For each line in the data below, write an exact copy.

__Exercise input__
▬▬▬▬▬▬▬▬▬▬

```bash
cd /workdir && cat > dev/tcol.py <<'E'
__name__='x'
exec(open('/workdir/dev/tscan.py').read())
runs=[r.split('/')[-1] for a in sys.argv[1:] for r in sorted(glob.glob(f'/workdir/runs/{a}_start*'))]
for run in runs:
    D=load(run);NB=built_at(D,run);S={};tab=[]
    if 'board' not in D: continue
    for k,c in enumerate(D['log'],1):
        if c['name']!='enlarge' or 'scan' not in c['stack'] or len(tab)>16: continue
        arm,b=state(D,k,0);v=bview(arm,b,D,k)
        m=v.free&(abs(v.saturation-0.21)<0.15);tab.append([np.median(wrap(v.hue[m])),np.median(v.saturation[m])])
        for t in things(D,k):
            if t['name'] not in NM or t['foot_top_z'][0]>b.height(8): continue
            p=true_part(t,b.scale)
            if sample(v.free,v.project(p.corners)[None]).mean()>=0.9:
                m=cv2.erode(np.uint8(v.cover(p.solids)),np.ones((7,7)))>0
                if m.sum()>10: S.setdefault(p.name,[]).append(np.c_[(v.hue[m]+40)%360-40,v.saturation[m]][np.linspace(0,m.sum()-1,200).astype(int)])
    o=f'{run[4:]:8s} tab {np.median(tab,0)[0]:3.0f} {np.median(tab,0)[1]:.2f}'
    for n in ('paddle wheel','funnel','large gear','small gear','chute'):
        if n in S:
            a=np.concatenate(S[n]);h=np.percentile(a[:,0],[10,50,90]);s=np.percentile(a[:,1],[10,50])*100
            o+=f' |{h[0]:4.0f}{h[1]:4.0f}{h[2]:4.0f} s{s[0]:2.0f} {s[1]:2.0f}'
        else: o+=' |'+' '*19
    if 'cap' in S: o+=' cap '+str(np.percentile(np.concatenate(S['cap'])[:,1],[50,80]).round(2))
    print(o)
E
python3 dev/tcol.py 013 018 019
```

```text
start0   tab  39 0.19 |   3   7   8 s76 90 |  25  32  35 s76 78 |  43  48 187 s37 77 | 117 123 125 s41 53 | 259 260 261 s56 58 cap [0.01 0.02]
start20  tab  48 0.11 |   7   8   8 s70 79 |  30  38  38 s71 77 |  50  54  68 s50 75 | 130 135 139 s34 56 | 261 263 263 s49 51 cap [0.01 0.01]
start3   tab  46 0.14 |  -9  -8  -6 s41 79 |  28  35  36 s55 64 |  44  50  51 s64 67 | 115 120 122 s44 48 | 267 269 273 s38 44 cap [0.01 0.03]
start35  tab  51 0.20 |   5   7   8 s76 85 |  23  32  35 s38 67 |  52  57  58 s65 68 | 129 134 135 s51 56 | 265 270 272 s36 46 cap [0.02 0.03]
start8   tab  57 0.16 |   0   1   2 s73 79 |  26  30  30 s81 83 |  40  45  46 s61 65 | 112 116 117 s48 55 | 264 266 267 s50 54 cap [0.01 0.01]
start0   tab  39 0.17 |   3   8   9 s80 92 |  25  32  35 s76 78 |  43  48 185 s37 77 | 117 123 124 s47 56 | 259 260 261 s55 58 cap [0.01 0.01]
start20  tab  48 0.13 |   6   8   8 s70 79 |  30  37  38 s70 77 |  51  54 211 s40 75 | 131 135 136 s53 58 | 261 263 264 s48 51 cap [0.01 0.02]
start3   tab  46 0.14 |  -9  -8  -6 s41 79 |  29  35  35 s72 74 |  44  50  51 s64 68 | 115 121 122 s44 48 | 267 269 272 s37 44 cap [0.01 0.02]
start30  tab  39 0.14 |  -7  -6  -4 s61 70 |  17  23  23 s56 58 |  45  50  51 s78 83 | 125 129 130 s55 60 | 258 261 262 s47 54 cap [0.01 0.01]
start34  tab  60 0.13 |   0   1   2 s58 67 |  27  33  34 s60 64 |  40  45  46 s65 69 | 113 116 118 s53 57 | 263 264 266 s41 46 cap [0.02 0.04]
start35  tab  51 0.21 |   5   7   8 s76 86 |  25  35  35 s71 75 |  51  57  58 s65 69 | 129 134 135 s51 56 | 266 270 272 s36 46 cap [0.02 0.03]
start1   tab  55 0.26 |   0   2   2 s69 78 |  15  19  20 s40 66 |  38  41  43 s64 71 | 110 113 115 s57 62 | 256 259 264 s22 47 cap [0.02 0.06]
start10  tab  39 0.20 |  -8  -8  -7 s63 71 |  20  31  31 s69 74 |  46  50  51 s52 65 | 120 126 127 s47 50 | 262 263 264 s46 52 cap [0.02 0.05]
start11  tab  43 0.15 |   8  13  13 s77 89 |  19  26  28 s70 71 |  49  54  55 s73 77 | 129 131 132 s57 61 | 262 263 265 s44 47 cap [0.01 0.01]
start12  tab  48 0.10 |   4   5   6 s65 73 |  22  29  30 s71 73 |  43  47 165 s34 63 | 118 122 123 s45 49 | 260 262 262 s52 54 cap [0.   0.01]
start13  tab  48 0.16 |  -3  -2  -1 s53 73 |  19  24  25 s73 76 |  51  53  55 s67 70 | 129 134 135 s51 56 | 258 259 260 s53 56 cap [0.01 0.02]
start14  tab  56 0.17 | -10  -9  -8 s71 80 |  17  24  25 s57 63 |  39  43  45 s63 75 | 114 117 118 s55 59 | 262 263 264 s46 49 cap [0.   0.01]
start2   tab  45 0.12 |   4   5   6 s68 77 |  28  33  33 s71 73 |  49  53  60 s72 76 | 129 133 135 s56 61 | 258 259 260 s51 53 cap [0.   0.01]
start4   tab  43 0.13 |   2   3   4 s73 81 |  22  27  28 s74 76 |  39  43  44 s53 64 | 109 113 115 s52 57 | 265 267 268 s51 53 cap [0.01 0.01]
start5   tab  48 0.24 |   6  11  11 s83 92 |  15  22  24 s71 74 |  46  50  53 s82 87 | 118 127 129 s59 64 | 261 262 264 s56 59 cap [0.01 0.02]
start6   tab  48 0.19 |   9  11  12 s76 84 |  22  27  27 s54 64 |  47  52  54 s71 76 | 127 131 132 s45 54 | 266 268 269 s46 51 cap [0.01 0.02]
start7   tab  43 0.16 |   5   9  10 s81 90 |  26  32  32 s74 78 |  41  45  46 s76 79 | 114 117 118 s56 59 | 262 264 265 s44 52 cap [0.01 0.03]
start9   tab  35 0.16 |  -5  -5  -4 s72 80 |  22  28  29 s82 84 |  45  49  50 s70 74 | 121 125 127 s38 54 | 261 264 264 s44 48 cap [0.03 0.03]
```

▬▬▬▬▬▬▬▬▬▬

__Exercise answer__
```bash
cd /workdir && cat > dev/tcol.py <<'E'
__name__='x'
exec(open('/workdir/dev/tscan.py').read())
runs=[r.split('/')[-1] for a in sys.argv[1:] for r in sorted(glob.glob(f'/workdir/runs/{a}_start*'))]
for run in runs:
    D=load(run);NB=built_at(D,run);S={};tab=[]
    if 'board' not in D: continue
    for k,c in enumerate(D['log'],1):
        if c['name']!='enlarge' or 'scan' not in c['stack'] or len(tab)>16: continue
        arm,b=state(D,k,0);v=bview(arm,b,D,k)
        m=v.free&(abs(v.saturation-0.21)<0.15);tab.append([np.median(wrap(v.hue[m])),np.median(v.saturation[m])])
        for t in things(D,k):
            if t['name'] not in NM or t['foot_top_z'][0]>b.height(8): continue
            p=true_part(t,b.scale)
            if sample(v.free,v.project(p.corners)[None]).mean()>=0.9:
                m=cv2.erode(np.uint8(v.cover(p.solids)),np.ones((7,7)))>0
                if m.sum()>10: S.setdefault(p.name,[]).append(np.c_[(v.hue[m]+40)%360-40,v.saturation[m]][np.linspace(0,m.sum()-1,200).astype(int)])
    o=f'{run[4:]:8s} tab {np.median(tab,0)[0]:3.0f} {np.median(tab,0)[1]:.2f}'
    for n in ('paddle wheel','funnel','large gear','small gear','chute'):
        if n in S:
            a=np.concatenate(S[n]);h=np.percentile(a[:,0],[10,50,90]);s=np.percentile(a[:,1],[10,50])*100
            o+=f' |{h[0]:4.0f}{h[1]:4.0f}{h[2]:4.0f} s{s[0]:2.0f} {s[1]:2.0f}'
        else: o+=' |'+' '*19
    if 'cap' in S: o+=' cap '+str(np.percentile(np.concatenate(S['cap'])[:,1],[50,80]).round(2))
    print(o)
E
python3 dev/tcol.py 013 018 019
```

```text
start0   tab  39 0.19 |   3   7   8 s76 90 |  25  32  35 s76 78 |  43  48 187 s37 77 | 117 123 125 s41 53 | 259 260 261 s56 58 cap [0.01 0.02]
start20  tab  48 0.11 |   7   8   8 s70 79 |  30  38  38 s71 77 |  50  54  68 s50 75 | 130 135 139 s34 56 | 261 263 263 s49 51 cap [0.01 0.01]
start3   tab  46 0.14 |  -9  -8  -6 s41 79 |  28  35  36 s55 64 |  44  50  51 s64 67 | 115 120 122 s44 48 | 267 269 273 s38 44 cap [0.01 0.03]
start35  tab  51 0.20 |   5   7   8 s76 85 |  23  32  35 s38 67 |  52  57  58 s65 68 | 129 134 135 s51 56 | 265 270 272 s36 46 cap [0.02 0.03]
start8   tab  57 0.16 |   0   1   2 s73 79 |  26  30  30 s81 83 |  40  45  46 s61 65 | 112 116 117 s48 55 | 264 266 267 s50 54 cap [0.01 0.01]
start0   tab  39 0.17 |   3   8   9 s80 92 |  25  32  35 s76 78 |  43  48 185 s37 77 | 117 123 124 s47 56 | 259 260 261 s55 58 cap [0.01 0.01]
start20  tab  48 0.13 |   6   8   8 s70 79 |  30  37  38 s70 77 |  51  54 211 s40 75 | 131 135 136 s53 58 | 261 263 264 s48 51 cap [0.01 0.02]
start3   tab  46 0.14 |  -9  -8  -6 s41 79 |  29  35  35 s72 74 |  44  50  51 s64 68 | 115 121 122 s44 48 | 267 269 272 s37 44 cap [0.01 0.02]
start30  tab  39 0.14 |  -7  -6  -4 s61 70 |  17  23  23 s56 58 |  45  50  51 s78 83 | 125 129 130 s55 60 | 258 261 262 s47 54 cap [0.01 0.01]
start34  tab  60 0.13 |   0   1   2 s58 67 |  27  33  34 s60 64 |  40  45  46 s65 69 | 113 116 118 s53 57 | 263 264 266 s41 46 cap [0.02 0.04]
start35  tab  51 0.21 |   5   7   8 s76 86 |  25  35  35 s71 75 |  51  57  58 s65 69 | 129 134 135 s51 56 | 266 270 272 s36 46 cap [0.02 0.03]
start1   tab  55 0.26 |   0   2   2 s69 78 |  15  19  20 s40 66 |  38  41  43 s64 71 | 110 113 115 s57 62 | 256 259 264 s22 47 cap [0.02 0.06]
start10  tab  39 0.20 |  -8  -8  -7 s63 71 |  20  31  31 s69 74 |  46  50  51 s52 65 | 120 126 127 s47 50 | 262 263 264 s46 52 cap [0.02 0.05]
start11  tab  43 0.15 |   8  13  13 s77 89 |  19  26  28 s70 71 |  49  54  55 s73 77 | 129 131 132 s57 61 | 262 263 265 s44 47 cap [0.01 0.01]
start12  tab  48 0.10 |   4   5   6 s65 73 |  22  29  30 s71 73 |  43  47 165 s34 63 | 118 122 123 s45 49 | 260 262 262 s52 54 cap [0.   0.01]
start13  tab  48 0.16 |  -3  -2  -1 s53 73 |  19  24  25 s73 76 |  51  53  55 s67 70 | 129 134 135 s51 56 | 258 259 260 s53 56 cap [0.01 0.02]
start14  tab  56 0.17 | -10  -9  -8 s71 80 |  17  24  25 s57 63 |  39  43  45 s63 75 | 114 117 118 s55 59 | 262 263 264 s46 49 cap [0.   0.01]
start2   tab  45 0.12 |   4   5   6 s68 77 |  28  33  33 s71 73 |  49  53  60 s72 76 | 129 133 135 s56 61 | 258 259 260 s51 53 cap [0.   0.01]
start4   tab  43 0.13 |   2   3   4 s73 81 |  22  27  28 s74 76 |  39  43  44 s53 64 | 109 113 115 s52 57 | 265 267 268 s51 53 cap [0.01 0.01]
start5   tab  48 0.24 |   6  11  11 s83 92 |  15  22  24 s71 74 |  46  50  53 s82 87 | 118 127 129 s59 64 | 261 262 264 s56 59 cap [0.01 0.02]
start6   tab  48 0.19 |   9  11  12 s76 84 |  22  27  27 s54 64 |  47  52  54 s71 76 | 127 131 132 s45 54 | 266 268 269 s46 51 cap [0.01 0.02]
start7   tab  43 0.16 |   5   9  10 s81 90 |  26  32  32 s74 78 |  41  45  46 s76 79 | 114 117 118 s56 59 | 262 264 265 s44 52 cap [0.01 0.03]
start9   tab  35 0.16 |  -5  -5  -4 s72 80 |  22  28  29 s82 84 |  45  49  50 s70 74 | 121 125 127 s38 54 | 261 264 264 s44 48 cap [0.03 0.03]
```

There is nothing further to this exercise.